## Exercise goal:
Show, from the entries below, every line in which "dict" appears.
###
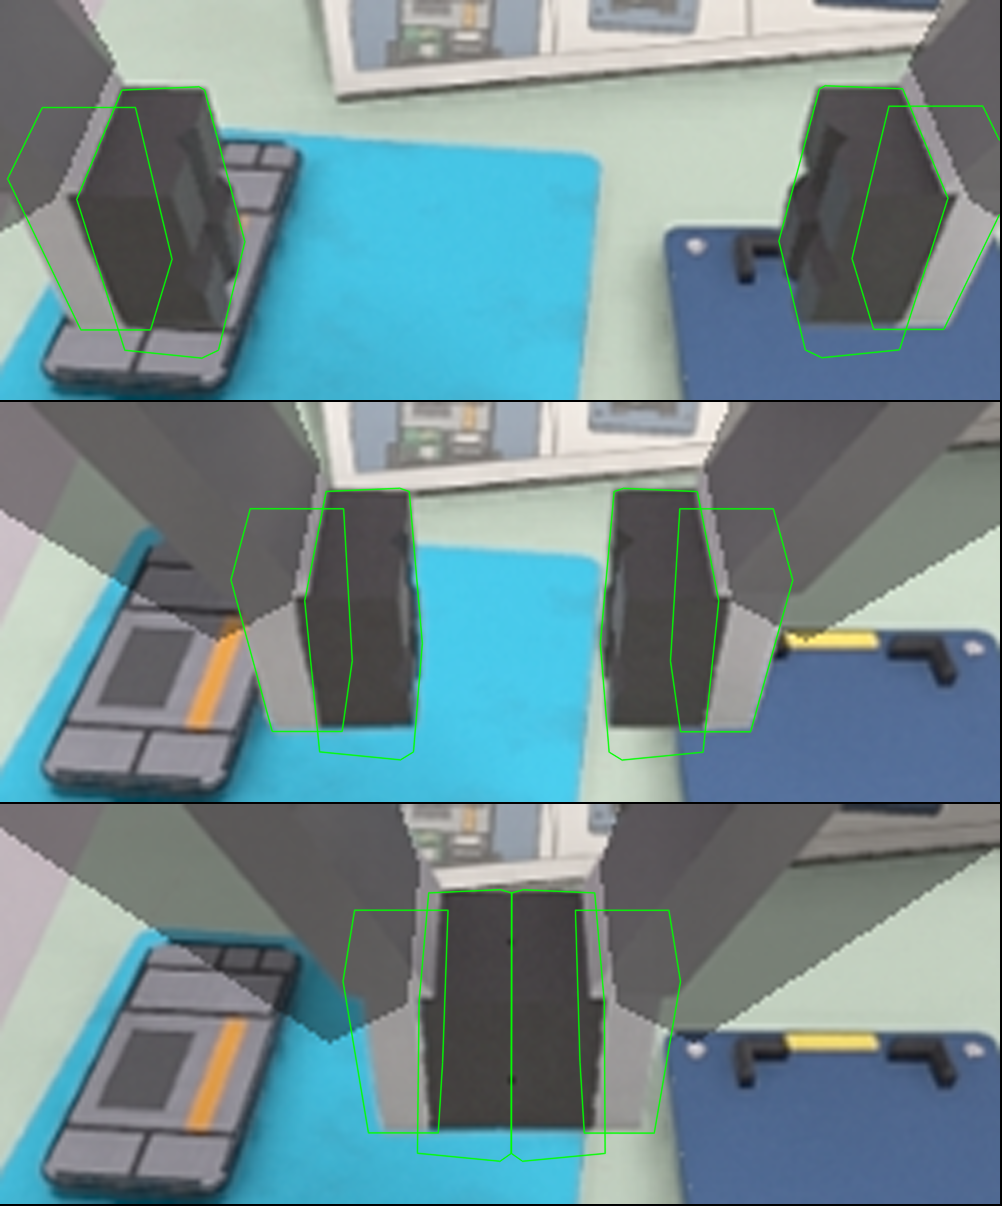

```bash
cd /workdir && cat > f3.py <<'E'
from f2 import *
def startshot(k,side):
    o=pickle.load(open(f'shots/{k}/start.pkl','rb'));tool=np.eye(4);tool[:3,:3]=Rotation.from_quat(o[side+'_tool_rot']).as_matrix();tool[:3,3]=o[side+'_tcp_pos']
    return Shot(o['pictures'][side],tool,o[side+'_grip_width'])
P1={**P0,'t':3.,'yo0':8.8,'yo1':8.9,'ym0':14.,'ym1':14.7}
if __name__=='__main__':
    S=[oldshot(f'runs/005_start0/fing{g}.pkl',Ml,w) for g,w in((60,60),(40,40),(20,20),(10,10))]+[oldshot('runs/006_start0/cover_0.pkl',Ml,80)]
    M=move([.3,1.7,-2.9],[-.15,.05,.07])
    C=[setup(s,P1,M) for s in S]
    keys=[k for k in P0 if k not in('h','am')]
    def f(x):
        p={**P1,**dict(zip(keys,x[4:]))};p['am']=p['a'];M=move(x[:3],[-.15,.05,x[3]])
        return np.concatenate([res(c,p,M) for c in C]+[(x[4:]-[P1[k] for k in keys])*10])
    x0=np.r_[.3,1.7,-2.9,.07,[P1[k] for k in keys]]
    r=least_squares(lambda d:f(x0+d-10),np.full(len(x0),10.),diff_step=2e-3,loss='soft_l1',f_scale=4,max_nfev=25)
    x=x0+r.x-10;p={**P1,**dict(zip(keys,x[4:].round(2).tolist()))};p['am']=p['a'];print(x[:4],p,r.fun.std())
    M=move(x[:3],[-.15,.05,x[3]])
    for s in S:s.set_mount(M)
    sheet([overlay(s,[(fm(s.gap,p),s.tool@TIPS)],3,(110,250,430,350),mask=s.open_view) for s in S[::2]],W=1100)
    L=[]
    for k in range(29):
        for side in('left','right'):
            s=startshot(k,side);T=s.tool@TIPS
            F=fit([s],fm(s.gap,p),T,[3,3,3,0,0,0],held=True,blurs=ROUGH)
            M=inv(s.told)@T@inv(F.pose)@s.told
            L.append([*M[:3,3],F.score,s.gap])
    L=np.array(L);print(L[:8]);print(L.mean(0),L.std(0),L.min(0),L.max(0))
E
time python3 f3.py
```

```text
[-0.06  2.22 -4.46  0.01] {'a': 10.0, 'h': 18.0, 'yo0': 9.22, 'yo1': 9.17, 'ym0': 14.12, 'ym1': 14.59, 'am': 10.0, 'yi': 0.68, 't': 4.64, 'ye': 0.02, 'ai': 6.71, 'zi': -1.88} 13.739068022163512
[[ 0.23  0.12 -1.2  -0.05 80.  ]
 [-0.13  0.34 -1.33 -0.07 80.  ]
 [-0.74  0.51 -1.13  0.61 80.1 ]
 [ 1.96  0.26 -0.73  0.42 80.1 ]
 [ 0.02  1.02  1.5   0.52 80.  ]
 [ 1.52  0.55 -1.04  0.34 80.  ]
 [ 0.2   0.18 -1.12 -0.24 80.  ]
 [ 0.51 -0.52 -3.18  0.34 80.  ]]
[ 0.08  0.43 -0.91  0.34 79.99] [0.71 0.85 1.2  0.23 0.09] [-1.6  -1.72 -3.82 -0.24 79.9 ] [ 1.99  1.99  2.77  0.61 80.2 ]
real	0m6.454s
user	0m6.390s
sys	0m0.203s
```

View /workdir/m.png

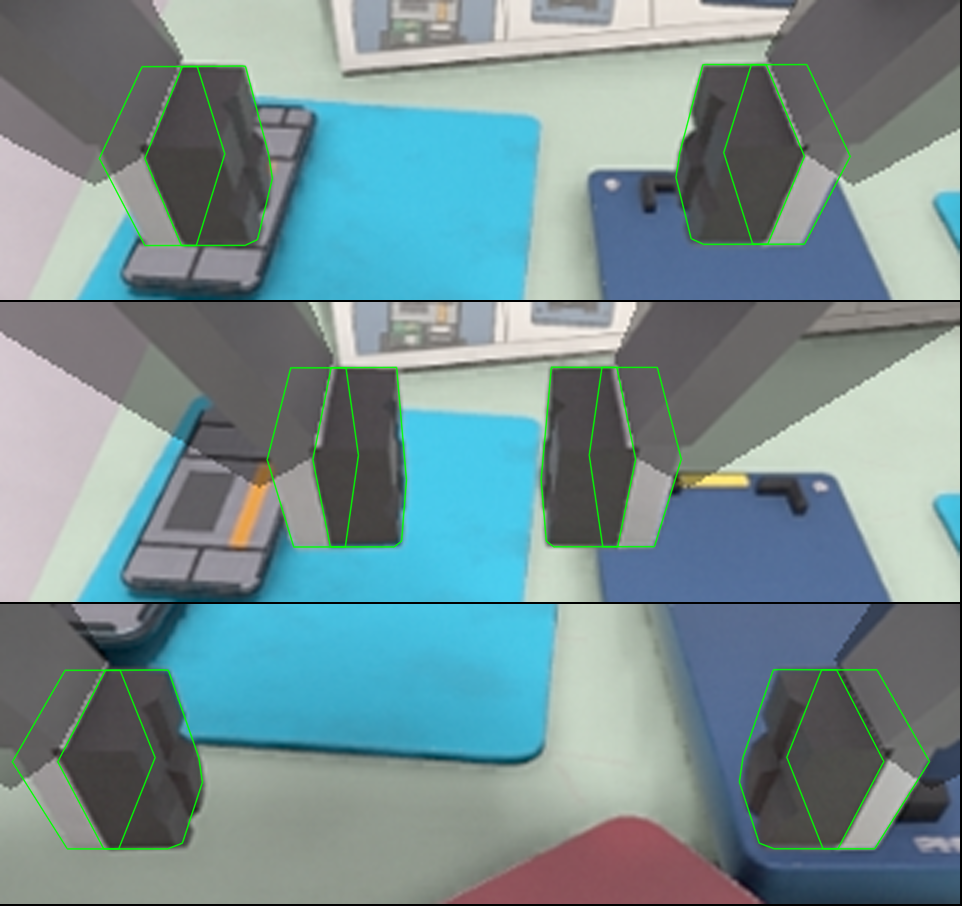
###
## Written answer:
        p={**P1,**dict(zip(keys,x[4:]))};p['am']=p['a'];M=move(x[:3],[-.15,.05,x[3]])
    x=x0+r.x-10;p={**P1,**dict(zip(keys,x[4:].round(2).tolist()))};p['am']=p['a'];print(x[:4],p,r.fun.std())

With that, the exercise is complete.